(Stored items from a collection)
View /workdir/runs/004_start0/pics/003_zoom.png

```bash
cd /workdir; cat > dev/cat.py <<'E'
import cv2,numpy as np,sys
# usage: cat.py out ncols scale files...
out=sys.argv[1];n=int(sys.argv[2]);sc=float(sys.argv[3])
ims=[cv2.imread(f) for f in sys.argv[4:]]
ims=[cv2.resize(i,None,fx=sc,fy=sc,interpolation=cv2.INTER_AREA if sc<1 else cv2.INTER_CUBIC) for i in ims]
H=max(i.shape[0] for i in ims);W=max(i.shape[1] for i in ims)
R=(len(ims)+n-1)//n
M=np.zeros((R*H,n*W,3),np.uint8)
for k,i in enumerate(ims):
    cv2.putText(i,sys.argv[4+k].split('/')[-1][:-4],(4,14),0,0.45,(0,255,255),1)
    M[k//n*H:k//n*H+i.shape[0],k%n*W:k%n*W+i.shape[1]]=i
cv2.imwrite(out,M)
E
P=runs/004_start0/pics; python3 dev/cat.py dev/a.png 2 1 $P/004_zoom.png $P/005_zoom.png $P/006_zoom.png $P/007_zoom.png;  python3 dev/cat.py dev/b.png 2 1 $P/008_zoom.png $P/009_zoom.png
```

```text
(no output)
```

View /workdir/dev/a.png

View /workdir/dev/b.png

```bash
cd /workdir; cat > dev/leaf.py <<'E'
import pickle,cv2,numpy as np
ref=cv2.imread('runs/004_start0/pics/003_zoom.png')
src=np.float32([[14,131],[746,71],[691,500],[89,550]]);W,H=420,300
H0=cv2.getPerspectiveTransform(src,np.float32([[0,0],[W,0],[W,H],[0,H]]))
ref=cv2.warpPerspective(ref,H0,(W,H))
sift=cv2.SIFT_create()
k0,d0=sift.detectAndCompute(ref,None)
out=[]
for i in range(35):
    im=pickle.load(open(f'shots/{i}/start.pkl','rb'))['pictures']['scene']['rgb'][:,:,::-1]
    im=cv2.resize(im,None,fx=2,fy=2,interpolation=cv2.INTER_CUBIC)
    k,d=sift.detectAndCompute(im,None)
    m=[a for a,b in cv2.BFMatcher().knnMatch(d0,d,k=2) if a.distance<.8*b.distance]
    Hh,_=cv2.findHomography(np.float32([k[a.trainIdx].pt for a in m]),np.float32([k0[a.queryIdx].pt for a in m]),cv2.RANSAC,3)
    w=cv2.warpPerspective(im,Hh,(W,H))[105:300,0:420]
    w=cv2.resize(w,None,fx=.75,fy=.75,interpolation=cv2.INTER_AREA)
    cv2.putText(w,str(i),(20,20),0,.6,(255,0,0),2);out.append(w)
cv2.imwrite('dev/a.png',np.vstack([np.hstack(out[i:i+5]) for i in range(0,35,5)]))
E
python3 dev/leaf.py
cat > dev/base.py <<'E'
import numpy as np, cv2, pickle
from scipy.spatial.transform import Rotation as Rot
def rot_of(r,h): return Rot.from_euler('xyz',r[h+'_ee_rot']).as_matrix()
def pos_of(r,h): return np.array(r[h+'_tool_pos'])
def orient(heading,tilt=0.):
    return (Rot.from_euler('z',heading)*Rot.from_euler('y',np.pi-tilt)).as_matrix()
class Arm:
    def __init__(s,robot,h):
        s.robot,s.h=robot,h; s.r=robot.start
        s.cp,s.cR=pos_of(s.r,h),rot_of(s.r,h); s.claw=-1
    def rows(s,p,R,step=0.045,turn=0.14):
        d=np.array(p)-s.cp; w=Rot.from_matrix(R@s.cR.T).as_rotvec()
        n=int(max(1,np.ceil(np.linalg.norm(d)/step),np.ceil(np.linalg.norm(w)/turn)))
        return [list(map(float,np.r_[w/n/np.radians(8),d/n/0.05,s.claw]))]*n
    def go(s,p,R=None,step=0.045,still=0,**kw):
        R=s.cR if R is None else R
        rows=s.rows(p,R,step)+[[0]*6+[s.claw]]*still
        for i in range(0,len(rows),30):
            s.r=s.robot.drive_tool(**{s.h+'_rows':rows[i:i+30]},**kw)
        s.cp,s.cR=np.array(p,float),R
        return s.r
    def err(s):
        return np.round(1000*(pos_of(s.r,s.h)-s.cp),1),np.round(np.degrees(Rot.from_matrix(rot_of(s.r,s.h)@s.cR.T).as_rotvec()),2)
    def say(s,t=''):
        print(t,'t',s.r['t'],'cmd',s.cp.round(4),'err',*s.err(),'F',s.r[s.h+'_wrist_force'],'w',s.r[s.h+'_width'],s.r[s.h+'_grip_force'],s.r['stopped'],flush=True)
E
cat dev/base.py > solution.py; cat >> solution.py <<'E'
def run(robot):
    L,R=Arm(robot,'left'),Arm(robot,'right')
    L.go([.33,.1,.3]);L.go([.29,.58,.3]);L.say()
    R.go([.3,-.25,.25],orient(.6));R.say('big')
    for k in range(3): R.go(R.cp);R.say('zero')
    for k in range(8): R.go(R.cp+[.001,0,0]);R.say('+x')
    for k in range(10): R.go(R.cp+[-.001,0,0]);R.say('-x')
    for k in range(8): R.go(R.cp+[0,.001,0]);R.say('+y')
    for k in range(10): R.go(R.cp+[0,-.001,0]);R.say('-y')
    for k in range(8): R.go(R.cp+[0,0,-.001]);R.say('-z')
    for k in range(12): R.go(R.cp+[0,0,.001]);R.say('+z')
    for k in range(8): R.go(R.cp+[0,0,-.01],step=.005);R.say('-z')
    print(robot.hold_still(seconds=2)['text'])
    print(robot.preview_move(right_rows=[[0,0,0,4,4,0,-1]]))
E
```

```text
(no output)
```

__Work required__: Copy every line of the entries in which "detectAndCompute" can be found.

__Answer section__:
k0,d0=sift.detectAndCompute(ref,None)
    k,d=sift.detectAndCompute(im,None)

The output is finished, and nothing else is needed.